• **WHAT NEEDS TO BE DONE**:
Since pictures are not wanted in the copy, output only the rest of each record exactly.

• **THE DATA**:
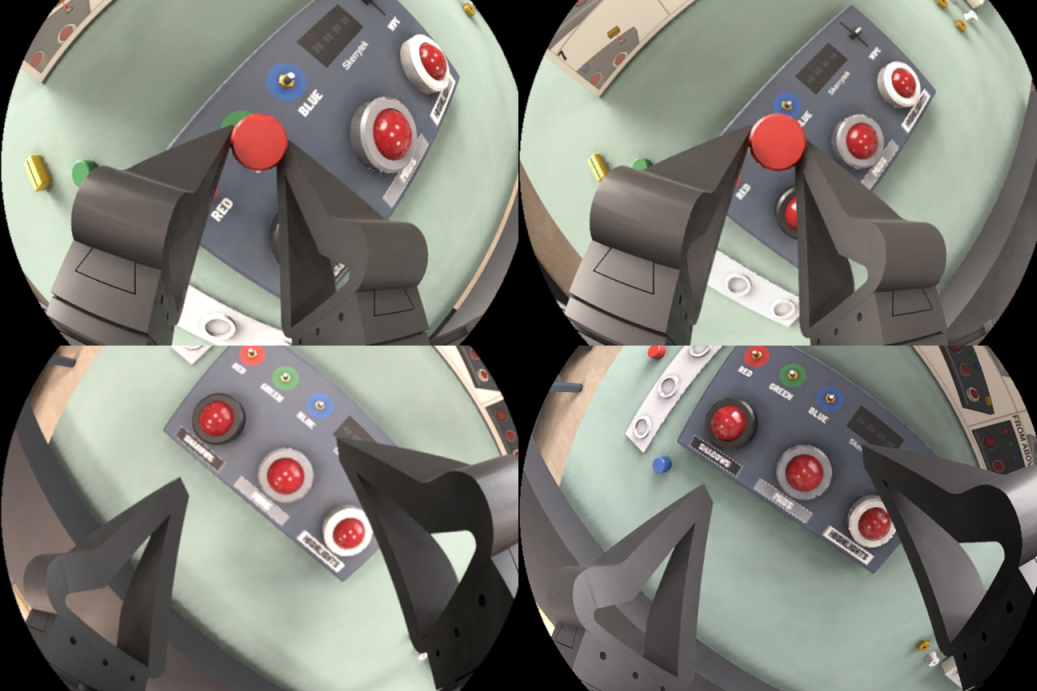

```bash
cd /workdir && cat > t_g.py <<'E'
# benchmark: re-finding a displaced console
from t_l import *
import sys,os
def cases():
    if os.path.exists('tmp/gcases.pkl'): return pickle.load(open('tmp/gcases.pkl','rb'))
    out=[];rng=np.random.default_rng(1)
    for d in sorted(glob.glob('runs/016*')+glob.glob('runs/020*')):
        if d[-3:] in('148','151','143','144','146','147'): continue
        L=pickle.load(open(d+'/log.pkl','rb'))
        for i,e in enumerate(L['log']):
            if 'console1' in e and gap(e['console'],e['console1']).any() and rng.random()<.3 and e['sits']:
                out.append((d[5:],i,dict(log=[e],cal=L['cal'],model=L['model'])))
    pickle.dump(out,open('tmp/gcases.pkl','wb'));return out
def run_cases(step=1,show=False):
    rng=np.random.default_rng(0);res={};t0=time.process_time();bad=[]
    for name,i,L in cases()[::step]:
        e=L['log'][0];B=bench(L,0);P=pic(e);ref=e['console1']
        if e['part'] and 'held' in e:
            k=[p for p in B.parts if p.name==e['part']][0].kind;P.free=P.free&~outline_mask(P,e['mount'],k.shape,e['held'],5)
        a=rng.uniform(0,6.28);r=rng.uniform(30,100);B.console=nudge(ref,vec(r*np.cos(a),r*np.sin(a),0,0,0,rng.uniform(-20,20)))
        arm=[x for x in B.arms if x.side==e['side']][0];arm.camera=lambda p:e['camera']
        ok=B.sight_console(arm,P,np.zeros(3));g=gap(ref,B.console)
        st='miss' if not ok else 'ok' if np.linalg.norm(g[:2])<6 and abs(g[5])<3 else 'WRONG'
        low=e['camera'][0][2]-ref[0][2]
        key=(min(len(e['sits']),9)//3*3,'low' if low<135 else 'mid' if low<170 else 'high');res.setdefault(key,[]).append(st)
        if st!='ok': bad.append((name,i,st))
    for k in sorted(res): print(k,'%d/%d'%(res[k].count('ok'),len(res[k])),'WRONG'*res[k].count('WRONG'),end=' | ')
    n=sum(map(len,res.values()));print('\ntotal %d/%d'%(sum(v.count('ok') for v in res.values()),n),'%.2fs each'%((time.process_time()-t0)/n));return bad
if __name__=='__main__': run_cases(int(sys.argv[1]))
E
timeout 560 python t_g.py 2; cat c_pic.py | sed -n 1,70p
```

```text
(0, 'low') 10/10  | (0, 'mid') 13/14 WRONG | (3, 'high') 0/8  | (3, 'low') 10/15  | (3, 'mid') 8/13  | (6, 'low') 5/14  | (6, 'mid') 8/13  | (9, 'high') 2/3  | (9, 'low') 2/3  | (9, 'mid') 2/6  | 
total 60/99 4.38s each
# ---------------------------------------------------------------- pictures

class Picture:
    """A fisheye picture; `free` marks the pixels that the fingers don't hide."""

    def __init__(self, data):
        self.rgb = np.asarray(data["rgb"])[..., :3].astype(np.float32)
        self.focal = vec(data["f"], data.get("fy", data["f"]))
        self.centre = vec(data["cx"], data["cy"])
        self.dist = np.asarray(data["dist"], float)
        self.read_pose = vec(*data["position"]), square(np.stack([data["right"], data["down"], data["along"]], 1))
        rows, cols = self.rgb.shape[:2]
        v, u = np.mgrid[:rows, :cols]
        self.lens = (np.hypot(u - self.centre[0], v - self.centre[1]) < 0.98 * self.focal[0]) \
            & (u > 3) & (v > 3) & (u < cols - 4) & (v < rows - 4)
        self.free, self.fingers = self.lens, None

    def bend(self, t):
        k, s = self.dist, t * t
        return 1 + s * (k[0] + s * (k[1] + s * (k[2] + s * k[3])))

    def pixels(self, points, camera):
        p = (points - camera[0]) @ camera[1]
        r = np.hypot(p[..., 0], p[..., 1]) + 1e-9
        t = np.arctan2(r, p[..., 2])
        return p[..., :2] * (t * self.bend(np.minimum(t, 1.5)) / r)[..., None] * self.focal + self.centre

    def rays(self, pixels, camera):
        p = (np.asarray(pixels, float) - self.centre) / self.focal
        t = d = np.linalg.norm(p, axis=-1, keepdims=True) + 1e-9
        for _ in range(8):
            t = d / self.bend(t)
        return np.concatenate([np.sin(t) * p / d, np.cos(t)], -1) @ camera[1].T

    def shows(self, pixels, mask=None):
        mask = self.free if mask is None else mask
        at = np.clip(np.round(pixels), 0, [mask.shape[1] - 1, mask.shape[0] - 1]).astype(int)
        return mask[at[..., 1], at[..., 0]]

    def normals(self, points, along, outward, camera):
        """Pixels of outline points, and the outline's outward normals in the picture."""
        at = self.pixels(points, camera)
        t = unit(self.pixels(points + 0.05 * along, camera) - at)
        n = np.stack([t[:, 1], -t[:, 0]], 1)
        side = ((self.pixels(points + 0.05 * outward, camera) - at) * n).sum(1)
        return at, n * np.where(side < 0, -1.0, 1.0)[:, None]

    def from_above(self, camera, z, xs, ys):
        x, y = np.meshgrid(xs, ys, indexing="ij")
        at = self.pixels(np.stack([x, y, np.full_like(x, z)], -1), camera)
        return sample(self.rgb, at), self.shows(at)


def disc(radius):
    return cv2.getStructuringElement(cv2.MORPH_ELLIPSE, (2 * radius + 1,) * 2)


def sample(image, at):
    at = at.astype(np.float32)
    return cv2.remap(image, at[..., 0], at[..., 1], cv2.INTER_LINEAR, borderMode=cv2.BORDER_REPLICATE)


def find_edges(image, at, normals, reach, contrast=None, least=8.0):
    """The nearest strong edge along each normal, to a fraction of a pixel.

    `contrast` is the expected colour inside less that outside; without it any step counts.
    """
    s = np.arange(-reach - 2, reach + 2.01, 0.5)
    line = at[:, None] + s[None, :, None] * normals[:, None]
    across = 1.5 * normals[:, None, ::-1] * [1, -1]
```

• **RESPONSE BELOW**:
```bash
cd /workdir && cat > t_g.py <<'E'
# benchmark: re-finding a displaced console
from t_l import *
import sys,os
def cases():
    if os.path.exists('tmp/gcases.pkl'): return pickle.load(open('tmp/gcases.pkl','rb'))
    out=[];rng=np.random.default_rng(1)
    for d in sorted(glob.glob('runs/016*')+glob.glob('runs/020*')):
        if d[-3:] in('148','151','143','144','146','147'): continue
        L=pickle.load(open(d+'/log.pkl','rb'))
        for i,e in enumerate(L['log']):
            if 'console1' in e and gap(e['console'],e['console1']).any() and rng.random()<.3 and e['sits']:
                out.append((d[5:],i,dict(log=[e],cal=L['cal'],model=L['model'])))
    pickle.dump(out,open('tmp/gcases.pkl','wb'));return out
def run_cases(step=1,show=False):
    rng=np.random.default_rng(0);res={};t0=time.process_time();bad=[]
    for name,i,L in cases()[::step]:
        e=L['log'][0];B=bench(L,0);P=pic(e);ref=e['console1']
        if e['part'] and 'held' in e:
            k=[p for p in B.parts if p.name==e['part']][0].kind;P.free=P.free&~outline_mask(P,e['mount'],k.shape,e['held'],5)
        a=rng.uniform(0,6.28);r=rng.uniform(30,100);B.console=nudge(ref,vec(r*np.cos(a),r*np.sin(a),0,0,0,rng.uniform(-20,20)))
        arm=[x for x in B.arms if x.side==e['side']][0];arm.camera=lambda p:e['camera']
        ok=B.sight_console(arm,P,np.zeros(3));g=gap(ref,B.console)
        st='miss' if not ok else 'ok' if np.linalg.norm(g[:2])<6 and abs(g[5])<3 else 'WRONG'
        low=e['camera'][0][2]-ref[0][2]
        key=(min(len(e['sits']),9)//3*3,'low' if low<135 else 'mid' if low<170 else 'high');res.setdefault(key,[]).append(st)
        if st!='ok': bad.append((name,i,st))
    for k in sorted(res): print(k,'%d/%d'%(res[k].count('ok'),len(res[k])),'WRONG'*res[k].count('WRONG'),end=' | ')
    n=sum(map(len,res.values()));print('\ntotal %d/%d'%(sum(v.count('ok') for v in res.values()),n),'%.2fs each'%((time.process_time()-t0)/n));return bad
if __name__=='__main__': run_cases(int(sys.argv[1]))
E
timeout 560 python t_g.py 2; cat c_pic.py | sed -n 1,70p
```

```text
(0, 'low') 10/10  | (0, 'mid') 13/14 WRONG | (3, 'high') 0/8  | (3, 'low') 10/15  | (3, 'mid') 8/13  | (6, 'low') 5/14  | (6, 'mid') 8/13  | (9, 'high') 2/3  | (9, 'low') 2/3  | (9, 'mid') 2/6  | 
total 60/99 4.38s each
# ---------------------------------------------------------------- pictures

class Picture:
    """A fisheye picture; `free` marks the pixels that the fingers don't hide."""

    def __init__(self, data):
        self.rgb = np.asarray(data["rgb"])[..., :3].astype(np.float32)
        self.focal = vec(data["f"], data.get("fy", data["f"]))
        self.centre = vec(data["cx"], data["cy"])
        self.dist = np.asarray(data["dist"], float)
        self.read_pose = vec(*data["position"]), square(np.stack([data["right"], data["down"], data["along"]], 1))
        rows, cols = self.rgb.shape[:2]
        v, u = np.mgrid[:rows, :cols]
        self.lens = (np.hypot(u - self.centre[0], v - self.centre[1]) < 0.98 * self.focal[0]) \
            & (u > 3) & (v > 3) & (u < cols - 4) & (v < rows - 4)
        self.free, self.fingers = self.lens, None

    def bend(self, t):
        k, s = self.dist, t * t
        return 1 + s * (k[0] + s * (k[1] + s * (k[2] + s * k[3])))

    def pixels(self, points, camera):
        p = (points - camera[0]) @ camera[1]
        r = np.hypot(p[..., 0], p[..., 1]) + 1e-9
        t = np.arctan2(r, p[..., 2])
        return p[..., :2] * (t * self.bend(np.minimum(t, 1.5)) / r)[..., None] * self.focal + self.centre

    def rays(self, pixels, camera):
        p = (np.asarray(pixels, float) - self.centre) / self.focal
        t = d = np.linalg.norm(p, axis=-1, keepdims=True) + 1e-9
        for _ in range(8):
            t = d / self.bend(t)
        return np.concatenate([np.sin(t) * p / d, np.cos(t)], -1) @ camera[1].T

    def shows(self, pixels, mask=None):
        mask = self.free if mask is None else mask
        at = np.clip(np.round(pixels), 0, [mask.shape[1] - 1, mask.shape[0] - 1]).astype(int)
        return mask[at[..., 1], at[..., 0]]

    def normals(self, points, along, outward, camera):
        """Pixels of outline points, and the outline's outward normals in the picture."""
        at = self.pixels(points, camera)
        t = unit(self.pixels(points + 0.05 * along, camera) - at)
        n = np.stack([t[:, 1], -t[:, 0]], 1)
        side = ((self.pixels(points + 0.05 * outward, camera) - at) * n).sum(1)
        return at, n * np.where(side < 0, -1.0, 1.0)[:, None]

    def from_above(self, camera, z, xs, ys):
        x, y = np.meshgrid(xs, ys, indexing="ij")
        at = self.pixels(np.stack([x, y, np.full_like(x, z)], -1), camera)
        return sample(self.rgb, at), self.shows(at)


def disc(radius):
    return cv2.getStructuringElement(cv2.MORPH_ELLIPSE, (2 * radius + 1,) * 2)


def sample(image, at):
    at = at.astype(np.float32)
    return cv2.remap(image, at[..., 0], at[..., 1], cv2.INTER_LINEAR, borderMode=cv2.BORDER_REPLICATE)


def find_edges(image, at, normals, reach, contrast=None, least=8.0):
    """The nearest strong edge along each normal, to a fraction of a pixel.

    `contrast` is the expected colour inside less that outside; without it any step counts.
    """
    s = np.arange(-reach - 2, reach + 2.01, 0.5)
    line = at[:, None] + s[None, :, None] * normals[:, None]
    across = 1.5 * normals[:, None, ::-1] * [1, -1]
```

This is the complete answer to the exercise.